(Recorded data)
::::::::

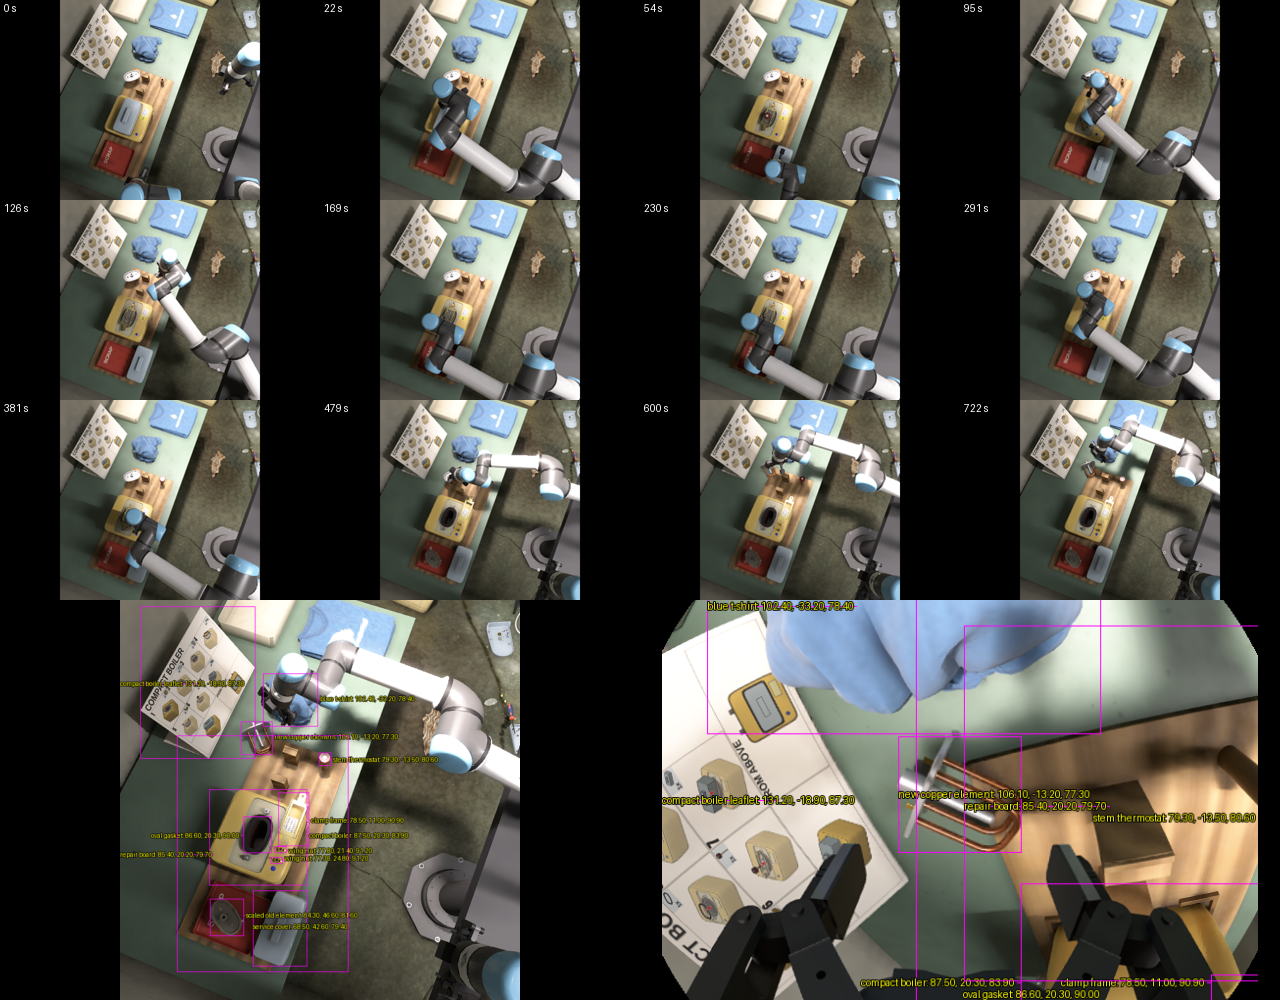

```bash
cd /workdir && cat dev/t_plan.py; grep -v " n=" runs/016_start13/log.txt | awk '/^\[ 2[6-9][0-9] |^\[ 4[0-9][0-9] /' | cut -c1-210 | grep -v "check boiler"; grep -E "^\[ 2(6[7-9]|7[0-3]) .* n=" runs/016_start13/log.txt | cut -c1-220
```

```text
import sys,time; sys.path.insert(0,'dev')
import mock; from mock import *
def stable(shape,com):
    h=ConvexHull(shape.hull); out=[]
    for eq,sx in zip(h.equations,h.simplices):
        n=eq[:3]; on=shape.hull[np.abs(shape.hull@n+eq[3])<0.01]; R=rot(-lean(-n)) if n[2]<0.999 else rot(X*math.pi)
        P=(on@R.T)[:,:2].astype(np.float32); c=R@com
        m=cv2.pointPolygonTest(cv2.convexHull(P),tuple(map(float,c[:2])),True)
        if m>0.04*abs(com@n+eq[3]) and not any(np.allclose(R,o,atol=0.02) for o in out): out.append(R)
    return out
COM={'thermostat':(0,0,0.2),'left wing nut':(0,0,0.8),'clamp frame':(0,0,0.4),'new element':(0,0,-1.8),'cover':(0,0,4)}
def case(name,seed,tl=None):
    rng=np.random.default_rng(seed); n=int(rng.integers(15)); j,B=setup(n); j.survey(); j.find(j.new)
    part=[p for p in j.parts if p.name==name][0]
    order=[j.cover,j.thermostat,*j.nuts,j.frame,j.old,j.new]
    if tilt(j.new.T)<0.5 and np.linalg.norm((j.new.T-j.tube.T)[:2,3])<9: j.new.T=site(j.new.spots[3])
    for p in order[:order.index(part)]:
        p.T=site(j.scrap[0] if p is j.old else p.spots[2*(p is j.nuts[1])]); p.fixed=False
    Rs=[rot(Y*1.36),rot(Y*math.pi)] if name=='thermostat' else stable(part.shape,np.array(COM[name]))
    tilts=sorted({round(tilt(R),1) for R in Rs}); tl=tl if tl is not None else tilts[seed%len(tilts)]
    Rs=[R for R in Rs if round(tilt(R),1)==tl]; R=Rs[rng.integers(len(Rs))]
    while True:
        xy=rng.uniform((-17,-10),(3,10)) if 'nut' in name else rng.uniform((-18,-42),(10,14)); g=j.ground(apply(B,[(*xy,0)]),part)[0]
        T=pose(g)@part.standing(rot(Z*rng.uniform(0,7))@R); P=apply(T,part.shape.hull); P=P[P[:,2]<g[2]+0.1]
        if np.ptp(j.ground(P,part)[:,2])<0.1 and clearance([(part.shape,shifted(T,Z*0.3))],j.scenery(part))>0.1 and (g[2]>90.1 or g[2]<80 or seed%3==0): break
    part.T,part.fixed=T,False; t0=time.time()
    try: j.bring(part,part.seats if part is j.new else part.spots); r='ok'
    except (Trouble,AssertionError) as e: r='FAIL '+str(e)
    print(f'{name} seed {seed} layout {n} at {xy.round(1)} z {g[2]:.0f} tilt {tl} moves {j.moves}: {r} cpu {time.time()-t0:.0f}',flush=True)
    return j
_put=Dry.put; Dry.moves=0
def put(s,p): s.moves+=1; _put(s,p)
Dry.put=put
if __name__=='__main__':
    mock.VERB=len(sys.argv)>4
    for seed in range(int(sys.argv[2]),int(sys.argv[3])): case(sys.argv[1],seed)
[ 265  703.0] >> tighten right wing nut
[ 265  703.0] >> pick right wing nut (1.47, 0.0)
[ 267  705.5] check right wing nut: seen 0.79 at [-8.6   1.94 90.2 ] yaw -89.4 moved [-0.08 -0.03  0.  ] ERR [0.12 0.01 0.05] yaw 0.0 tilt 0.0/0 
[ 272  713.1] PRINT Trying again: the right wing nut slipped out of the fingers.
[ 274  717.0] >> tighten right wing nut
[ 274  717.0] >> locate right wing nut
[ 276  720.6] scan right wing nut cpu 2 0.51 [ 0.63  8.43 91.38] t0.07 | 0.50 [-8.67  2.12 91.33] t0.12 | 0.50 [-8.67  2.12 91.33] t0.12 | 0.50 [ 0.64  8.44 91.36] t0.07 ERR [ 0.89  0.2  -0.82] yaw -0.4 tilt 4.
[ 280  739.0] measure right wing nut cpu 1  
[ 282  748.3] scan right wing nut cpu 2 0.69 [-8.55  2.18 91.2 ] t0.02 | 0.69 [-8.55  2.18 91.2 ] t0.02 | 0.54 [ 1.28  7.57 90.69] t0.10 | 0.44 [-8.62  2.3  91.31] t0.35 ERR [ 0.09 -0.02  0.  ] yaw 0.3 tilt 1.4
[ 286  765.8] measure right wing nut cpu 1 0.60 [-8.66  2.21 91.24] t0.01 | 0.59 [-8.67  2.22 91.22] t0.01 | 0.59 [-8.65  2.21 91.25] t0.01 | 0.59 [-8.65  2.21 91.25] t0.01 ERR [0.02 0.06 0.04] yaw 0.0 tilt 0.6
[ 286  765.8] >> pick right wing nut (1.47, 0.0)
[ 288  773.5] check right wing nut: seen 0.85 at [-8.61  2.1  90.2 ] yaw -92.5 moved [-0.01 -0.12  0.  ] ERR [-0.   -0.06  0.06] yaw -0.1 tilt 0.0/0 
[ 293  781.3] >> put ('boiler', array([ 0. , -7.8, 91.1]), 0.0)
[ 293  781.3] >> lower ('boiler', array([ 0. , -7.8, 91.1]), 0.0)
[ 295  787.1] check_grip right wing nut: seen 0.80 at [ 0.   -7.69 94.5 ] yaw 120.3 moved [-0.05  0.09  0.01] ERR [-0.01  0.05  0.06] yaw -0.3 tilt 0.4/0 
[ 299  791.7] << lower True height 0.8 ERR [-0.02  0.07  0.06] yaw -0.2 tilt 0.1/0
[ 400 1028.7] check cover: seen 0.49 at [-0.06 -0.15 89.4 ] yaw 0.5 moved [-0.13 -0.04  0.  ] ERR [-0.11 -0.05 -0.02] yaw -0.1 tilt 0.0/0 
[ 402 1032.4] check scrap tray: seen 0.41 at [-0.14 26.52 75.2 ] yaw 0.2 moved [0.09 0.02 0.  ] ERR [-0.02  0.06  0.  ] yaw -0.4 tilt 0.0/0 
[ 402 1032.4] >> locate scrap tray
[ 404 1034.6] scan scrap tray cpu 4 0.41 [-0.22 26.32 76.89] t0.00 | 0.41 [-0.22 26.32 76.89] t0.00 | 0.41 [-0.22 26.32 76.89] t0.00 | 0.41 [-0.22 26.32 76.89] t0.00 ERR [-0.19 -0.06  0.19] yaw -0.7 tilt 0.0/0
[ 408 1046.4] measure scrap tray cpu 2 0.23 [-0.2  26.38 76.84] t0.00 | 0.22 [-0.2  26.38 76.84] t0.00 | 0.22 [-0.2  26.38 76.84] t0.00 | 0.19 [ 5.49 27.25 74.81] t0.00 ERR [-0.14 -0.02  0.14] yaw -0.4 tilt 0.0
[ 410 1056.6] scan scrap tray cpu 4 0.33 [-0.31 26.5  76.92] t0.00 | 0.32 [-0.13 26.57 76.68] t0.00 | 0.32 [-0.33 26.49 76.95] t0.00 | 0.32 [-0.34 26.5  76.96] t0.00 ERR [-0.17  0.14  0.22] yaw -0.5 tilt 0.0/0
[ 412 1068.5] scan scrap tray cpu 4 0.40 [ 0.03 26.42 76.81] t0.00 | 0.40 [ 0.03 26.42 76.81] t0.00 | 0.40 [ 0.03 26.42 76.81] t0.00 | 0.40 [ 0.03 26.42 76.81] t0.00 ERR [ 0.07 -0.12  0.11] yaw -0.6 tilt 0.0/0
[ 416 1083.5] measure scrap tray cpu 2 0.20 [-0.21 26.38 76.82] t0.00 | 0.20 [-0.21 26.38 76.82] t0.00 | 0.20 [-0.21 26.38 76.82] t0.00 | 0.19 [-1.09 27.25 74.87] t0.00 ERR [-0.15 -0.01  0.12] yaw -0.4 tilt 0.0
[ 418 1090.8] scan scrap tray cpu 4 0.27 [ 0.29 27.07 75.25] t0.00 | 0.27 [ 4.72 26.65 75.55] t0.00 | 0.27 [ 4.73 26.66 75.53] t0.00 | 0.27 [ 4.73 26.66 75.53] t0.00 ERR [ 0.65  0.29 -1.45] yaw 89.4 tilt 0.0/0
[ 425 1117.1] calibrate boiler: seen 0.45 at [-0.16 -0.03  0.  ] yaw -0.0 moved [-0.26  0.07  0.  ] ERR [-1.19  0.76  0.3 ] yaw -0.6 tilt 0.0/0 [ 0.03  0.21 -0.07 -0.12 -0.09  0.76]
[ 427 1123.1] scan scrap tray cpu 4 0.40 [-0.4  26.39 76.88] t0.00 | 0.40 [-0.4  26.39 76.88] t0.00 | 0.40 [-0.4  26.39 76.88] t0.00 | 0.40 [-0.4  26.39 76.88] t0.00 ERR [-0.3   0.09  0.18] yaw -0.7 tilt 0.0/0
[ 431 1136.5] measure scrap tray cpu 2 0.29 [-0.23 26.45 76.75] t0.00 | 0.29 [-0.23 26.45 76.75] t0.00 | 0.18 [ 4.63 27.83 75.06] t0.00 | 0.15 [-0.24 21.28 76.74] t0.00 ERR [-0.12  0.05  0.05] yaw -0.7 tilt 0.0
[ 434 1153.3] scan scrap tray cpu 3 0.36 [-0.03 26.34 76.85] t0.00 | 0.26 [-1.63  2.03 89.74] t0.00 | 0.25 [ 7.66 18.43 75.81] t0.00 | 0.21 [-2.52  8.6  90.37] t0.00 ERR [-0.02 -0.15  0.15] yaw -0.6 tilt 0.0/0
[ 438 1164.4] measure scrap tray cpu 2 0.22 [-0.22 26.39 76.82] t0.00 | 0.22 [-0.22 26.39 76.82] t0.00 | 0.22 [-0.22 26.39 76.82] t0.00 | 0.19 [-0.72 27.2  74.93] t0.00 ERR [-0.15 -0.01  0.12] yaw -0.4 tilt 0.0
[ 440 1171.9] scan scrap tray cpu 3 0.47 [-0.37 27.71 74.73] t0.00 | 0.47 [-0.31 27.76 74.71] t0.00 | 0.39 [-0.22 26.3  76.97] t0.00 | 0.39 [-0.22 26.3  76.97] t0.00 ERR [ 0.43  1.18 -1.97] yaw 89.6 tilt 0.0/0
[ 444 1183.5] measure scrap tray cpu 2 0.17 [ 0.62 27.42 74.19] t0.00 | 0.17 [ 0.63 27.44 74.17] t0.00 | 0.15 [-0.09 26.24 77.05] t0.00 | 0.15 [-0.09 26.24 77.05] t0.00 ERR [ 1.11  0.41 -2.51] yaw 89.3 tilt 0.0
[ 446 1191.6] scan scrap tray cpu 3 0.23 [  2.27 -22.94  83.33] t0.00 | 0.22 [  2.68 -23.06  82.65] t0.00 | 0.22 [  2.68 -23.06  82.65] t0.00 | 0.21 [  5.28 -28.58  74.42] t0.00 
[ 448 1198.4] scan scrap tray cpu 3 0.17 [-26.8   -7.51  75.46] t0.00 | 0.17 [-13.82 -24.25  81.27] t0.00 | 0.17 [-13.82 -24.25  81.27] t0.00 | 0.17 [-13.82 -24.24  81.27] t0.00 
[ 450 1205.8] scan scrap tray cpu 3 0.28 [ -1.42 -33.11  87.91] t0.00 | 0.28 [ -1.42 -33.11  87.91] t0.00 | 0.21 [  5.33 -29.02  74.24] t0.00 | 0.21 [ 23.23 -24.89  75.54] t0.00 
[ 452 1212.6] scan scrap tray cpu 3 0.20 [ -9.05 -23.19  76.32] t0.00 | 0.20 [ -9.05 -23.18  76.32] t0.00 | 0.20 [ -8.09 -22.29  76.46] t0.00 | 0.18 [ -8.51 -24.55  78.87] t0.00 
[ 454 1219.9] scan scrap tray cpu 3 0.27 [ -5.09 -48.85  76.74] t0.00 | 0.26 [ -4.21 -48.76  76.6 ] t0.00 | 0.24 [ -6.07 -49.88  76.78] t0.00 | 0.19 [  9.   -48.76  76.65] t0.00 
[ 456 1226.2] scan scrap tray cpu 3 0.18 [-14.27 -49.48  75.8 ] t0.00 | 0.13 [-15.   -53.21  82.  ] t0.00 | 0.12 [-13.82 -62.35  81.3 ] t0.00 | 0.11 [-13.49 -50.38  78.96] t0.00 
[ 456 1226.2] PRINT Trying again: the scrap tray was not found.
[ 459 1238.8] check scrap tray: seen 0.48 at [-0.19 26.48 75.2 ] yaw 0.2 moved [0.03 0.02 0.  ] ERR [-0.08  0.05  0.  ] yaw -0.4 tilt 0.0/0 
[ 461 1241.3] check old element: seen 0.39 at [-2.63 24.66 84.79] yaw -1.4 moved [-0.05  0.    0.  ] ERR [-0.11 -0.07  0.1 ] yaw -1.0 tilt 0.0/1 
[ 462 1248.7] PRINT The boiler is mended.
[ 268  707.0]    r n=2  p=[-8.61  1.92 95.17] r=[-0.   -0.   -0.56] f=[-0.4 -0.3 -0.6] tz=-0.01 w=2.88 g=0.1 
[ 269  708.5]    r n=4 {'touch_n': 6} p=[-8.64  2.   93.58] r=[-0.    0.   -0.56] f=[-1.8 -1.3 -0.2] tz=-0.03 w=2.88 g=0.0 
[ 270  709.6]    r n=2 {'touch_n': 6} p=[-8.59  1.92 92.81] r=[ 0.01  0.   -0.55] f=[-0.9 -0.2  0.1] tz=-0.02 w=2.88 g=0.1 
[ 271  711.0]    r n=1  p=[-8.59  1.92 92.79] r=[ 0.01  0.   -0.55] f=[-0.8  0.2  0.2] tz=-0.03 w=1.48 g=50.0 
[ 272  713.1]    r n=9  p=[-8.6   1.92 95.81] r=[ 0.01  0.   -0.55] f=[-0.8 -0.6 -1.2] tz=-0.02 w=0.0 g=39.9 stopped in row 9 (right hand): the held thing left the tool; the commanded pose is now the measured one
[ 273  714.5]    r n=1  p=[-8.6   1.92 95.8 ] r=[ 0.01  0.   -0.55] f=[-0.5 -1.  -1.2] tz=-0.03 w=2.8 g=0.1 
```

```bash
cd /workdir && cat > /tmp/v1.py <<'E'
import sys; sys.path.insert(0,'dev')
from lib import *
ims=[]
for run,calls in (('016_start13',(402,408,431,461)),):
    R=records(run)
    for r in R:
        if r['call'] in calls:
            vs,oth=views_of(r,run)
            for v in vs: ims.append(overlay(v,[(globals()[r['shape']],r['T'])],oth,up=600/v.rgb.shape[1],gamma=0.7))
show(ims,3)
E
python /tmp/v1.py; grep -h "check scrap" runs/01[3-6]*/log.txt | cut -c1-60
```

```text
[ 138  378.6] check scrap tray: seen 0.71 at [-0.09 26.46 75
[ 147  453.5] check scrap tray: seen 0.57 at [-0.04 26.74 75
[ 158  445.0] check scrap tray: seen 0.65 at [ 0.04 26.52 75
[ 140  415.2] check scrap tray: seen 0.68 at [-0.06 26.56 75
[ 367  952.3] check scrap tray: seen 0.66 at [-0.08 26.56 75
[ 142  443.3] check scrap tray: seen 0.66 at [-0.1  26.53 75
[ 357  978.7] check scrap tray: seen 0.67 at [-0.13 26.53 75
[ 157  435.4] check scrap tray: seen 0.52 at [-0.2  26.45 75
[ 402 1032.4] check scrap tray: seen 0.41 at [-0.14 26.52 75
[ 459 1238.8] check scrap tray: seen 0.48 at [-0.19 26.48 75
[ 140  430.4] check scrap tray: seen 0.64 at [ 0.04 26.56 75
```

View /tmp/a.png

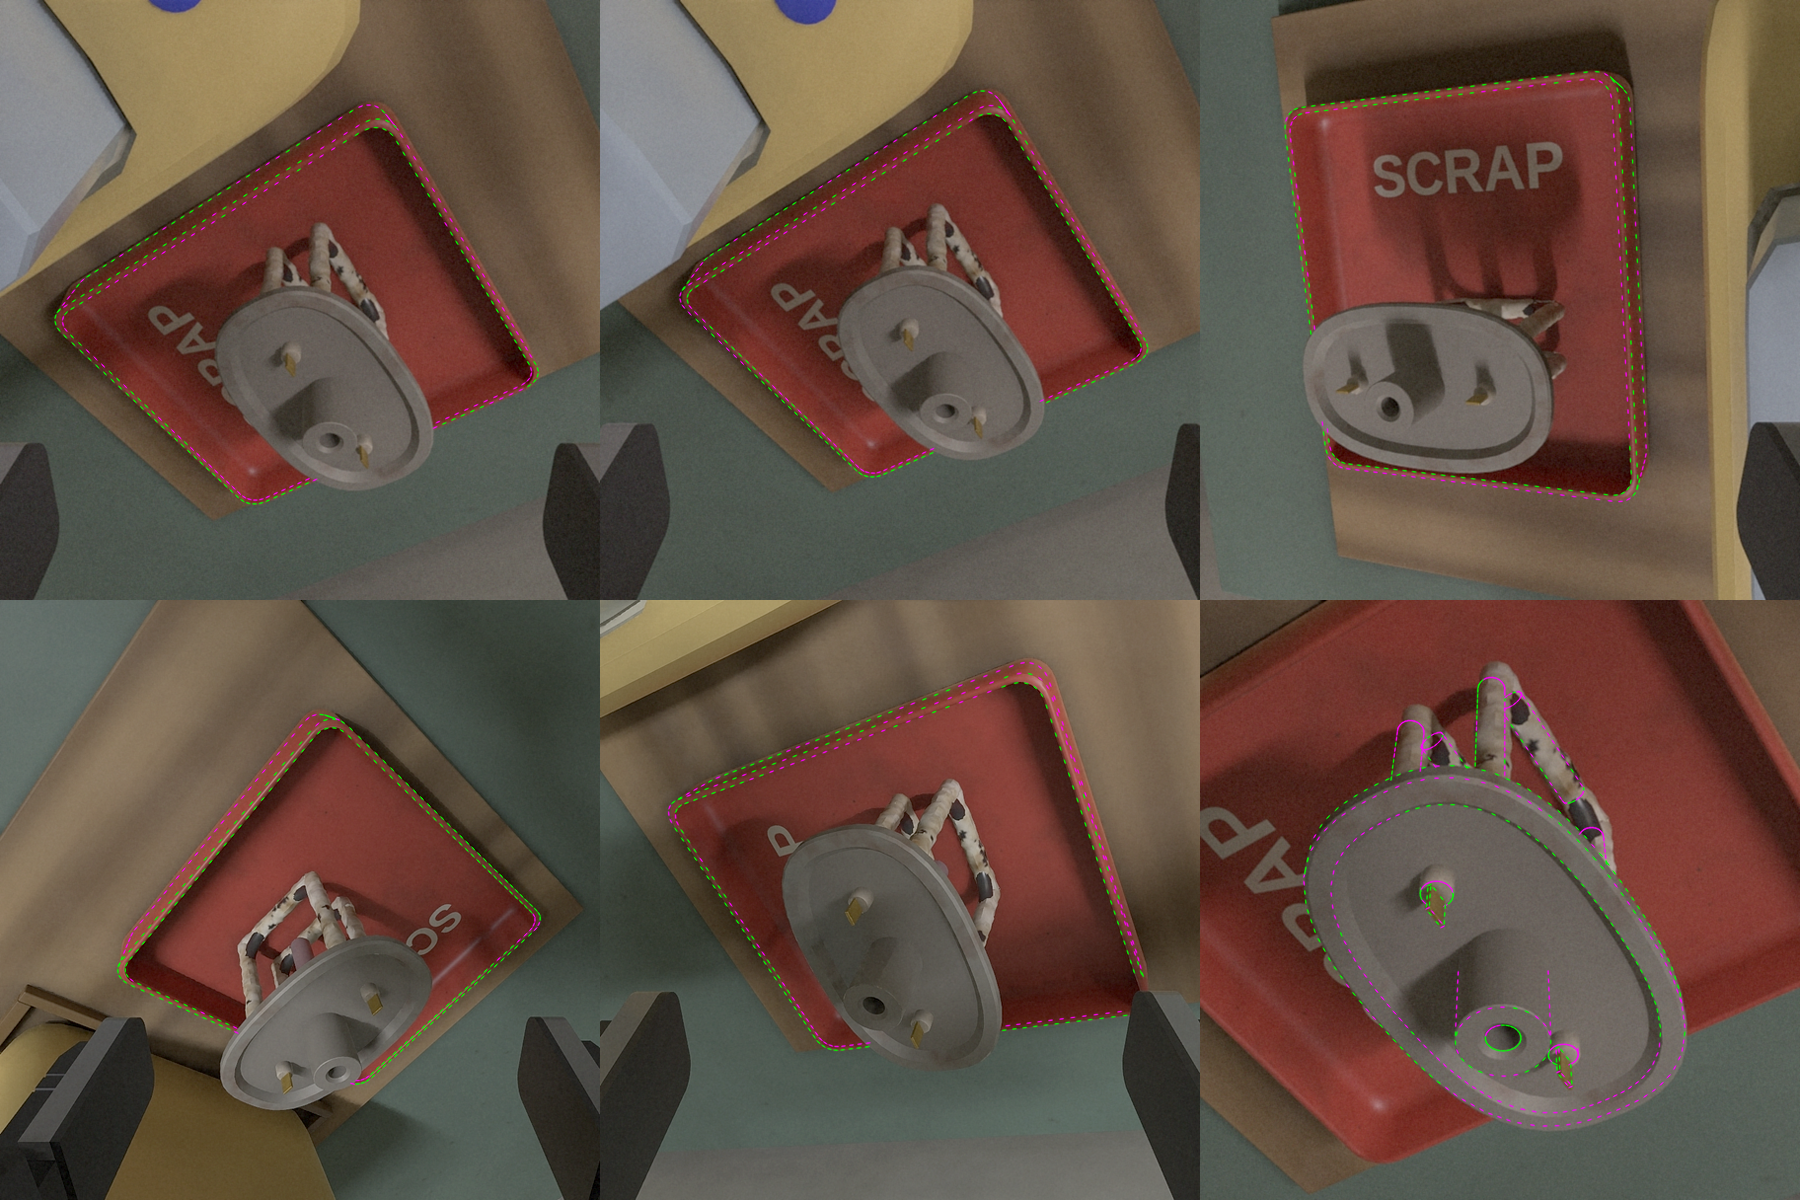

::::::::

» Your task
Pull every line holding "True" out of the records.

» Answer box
        m=cv2.pointPolygonTest(cv2.convexHull(P),tuple(map(float,c[:2])),True)
    while True:
    print(f'{name} seed {seed} layout {n} at {xy.round(1)} z {g[2]:.0f} tilt {tl} moves {j.moves}: {r} cpu {time.time()-t0:.0f}',flush=True)
[ 299  791.7] << lower True height 0.8 ERR [-0.02  0.07  0.06] yaw -0.2 tilt 0.1/0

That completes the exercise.